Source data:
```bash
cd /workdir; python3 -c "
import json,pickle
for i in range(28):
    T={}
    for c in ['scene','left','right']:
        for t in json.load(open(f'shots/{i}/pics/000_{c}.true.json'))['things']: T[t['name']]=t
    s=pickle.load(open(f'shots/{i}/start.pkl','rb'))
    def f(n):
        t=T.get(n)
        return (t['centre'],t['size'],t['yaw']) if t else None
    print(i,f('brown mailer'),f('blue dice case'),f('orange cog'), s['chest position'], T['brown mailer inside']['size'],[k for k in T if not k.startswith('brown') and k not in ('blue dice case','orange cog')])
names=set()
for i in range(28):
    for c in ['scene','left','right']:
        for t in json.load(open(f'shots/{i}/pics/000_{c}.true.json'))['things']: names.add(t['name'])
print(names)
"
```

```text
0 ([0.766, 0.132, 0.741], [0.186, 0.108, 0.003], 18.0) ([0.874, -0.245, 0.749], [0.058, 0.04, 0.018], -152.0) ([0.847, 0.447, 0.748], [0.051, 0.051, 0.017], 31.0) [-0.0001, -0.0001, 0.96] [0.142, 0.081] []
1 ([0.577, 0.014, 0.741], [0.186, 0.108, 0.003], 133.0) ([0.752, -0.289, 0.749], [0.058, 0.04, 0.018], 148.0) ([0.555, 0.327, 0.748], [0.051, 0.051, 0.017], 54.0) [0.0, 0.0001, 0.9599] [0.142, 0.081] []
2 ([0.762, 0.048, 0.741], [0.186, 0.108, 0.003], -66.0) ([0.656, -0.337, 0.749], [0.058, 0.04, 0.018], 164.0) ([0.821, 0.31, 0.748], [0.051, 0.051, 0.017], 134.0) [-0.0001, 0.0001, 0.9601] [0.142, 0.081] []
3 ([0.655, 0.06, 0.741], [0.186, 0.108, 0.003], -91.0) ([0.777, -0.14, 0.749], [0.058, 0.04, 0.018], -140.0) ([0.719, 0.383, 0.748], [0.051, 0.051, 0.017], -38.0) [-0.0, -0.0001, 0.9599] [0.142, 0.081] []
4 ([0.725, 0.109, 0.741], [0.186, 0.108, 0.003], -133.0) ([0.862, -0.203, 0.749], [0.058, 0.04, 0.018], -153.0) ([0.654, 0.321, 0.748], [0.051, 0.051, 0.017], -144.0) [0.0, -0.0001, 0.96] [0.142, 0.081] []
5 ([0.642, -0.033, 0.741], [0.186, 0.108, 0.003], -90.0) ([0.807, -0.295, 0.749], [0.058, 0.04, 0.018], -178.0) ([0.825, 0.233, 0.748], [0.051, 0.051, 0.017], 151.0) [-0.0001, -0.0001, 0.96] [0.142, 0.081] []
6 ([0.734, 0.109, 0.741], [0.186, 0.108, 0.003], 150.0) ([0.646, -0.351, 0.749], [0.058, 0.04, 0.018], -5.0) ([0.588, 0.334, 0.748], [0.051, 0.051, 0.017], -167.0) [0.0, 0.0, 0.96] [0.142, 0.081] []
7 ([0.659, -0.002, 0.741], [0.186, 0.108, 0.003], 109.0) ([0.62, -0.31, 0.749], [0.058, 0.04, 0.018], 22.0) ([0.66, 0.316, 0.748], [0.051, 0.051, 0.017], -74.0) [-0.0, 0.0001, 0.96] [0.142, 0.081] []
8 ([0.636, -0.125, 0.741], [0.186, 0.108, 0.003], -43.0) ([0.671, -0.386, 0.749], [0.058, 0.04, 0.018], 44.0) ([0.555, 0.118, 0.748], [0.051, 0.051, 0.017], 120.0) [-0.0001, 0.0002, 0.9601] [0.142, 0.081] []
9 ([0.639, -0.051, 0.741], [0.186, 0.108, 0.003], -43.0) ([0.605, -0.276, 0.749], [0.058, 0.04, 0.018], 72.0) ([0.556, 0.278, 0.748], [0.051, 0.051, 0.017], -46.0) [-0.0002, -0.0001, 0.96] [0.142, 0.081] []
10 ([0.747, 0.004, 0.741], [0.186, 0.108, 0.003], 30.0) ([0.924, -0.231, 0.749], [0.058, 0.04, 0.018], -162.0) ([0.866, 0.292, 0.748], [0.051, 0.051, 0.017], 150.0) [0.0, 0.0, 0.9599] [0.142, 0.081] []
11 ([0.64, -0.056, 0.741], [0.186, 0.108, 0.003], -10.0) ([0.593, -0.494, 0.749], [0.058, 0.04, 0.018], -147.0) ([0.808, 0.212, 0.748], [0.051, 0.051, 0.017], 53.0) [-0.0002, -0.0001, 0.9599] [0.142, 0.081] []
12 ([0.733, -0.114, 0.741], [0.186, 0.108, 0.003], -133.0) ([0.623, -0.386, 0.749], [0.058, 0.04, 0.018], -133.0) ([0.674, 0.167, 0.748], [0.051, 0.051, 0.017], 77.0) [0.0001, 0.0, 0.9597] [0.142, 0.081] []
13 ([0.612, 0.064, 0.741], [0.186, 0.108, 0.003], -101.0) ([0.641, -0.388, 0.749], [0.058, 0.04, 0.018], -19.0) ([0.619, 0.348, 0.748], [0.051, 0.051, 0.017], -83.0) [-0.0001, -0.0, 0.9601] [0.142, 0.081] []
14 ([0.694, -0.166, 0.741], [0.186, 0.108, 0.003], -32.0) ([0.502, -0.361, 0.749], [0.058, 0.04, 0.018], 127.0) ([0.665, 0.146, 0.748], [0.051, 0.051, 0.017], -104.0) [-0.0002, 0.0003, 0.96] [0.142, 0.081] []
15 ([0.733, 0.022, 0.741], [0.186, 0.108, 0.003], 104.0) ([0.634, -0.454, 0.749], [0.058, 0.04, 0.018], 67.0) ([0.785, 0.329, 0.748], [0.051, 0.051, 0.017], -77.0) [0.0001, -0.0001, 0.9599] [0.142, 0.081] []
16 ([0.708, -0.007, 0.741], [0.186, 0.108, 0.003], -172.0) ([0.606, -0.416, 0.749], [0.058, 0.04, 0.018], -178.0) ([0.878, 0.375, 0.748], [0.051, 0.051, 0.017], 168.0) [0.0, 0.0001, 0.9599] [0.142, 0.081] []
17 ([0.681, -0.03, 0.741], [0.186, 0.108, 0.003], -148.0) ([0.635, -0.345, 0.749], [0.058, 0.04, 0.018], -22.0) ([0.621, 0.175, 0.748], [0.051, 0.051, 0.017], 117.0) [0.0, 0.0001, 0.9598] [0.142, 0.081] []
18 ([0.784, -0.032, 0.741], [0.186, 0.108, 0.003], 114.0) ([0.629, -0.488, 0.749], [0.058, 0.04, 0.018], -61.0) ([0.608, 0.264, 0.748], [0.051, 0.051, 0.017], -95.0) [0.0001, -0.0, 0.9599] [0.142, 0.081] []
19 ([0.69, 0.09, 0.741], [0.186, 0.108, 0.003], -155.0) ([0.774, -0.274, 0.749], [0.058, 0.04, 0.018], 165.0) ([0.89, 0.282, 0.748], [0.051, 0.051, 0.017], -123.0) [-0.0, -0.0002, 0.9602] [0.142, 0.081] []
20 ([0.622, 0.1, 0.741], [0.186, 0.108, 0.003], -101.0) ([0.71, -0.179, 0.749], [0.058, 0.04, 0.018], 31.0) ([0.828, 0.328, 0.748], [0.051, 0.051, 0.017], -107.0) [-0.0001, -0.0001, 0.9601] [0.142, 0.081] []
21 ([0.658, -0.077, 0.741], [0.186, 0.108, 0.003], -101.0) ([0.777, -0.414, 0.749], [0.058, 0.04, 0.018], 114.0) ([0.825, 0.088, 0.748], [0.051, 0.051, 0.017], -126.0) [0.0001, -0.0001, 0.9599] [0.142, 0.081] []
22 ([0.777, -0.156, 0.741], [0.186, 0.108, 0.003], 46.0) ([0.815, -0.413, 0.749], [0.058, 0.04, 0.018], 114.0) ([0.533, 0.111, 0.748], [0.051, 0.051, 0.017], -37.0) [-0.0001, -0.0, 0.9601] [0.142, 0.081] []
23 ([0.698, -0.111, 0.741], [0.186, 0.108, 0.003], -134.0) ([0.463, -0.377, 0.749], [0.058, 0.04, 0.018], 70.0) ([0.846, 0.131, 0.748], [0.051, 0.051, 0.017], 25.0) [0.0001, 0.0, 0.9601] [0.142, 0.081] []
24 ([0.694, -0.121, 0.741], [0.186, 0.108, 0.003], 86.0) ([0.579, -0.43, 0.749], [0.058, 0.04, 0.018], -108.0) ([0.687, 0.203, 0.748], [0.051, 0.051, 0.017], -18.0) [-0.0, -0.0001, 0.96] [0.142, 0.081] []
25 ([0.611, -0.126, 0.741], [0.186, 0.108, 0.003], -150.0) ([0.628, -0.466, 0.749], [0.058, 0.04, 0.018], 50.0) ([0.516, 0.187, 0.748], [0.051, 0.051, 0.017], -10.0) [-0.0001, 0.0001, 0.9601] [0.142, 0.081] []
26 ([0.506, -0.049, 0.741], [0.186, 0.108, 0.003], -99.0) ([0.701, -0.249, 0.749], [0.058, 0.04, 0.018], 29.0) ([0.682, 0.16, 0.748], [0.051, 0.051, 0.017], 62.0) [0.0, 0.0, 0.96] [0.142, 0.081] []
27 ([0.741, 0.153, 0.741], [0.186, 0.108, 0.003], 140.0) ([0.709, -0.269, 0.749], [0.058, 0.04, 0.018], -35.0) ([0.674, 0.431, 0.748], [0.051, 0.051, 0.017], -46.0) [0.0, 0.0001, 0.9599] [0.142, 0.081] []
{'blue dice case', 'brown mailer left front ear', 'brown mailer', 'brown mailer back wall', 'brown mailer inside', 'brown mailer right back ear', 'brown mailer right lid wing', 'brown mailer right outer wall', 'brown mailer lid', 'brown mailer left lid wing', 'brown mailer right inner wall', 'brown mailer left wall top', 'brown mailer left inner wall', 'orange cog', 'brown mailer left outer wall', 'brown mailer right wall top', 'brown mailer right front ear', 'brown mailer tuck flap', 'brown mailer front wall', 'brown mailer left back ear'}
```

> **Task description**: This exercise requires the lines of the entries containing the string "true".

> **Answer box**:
        for t in json.load(open(f'shots/{i}/pics/000_{c}.true.json'))['things']: T[t['name']]=t
        for t in json.load(open(f'shots/{i}/pics/000_{c}.true.json'))['things']: names.add(t['name'])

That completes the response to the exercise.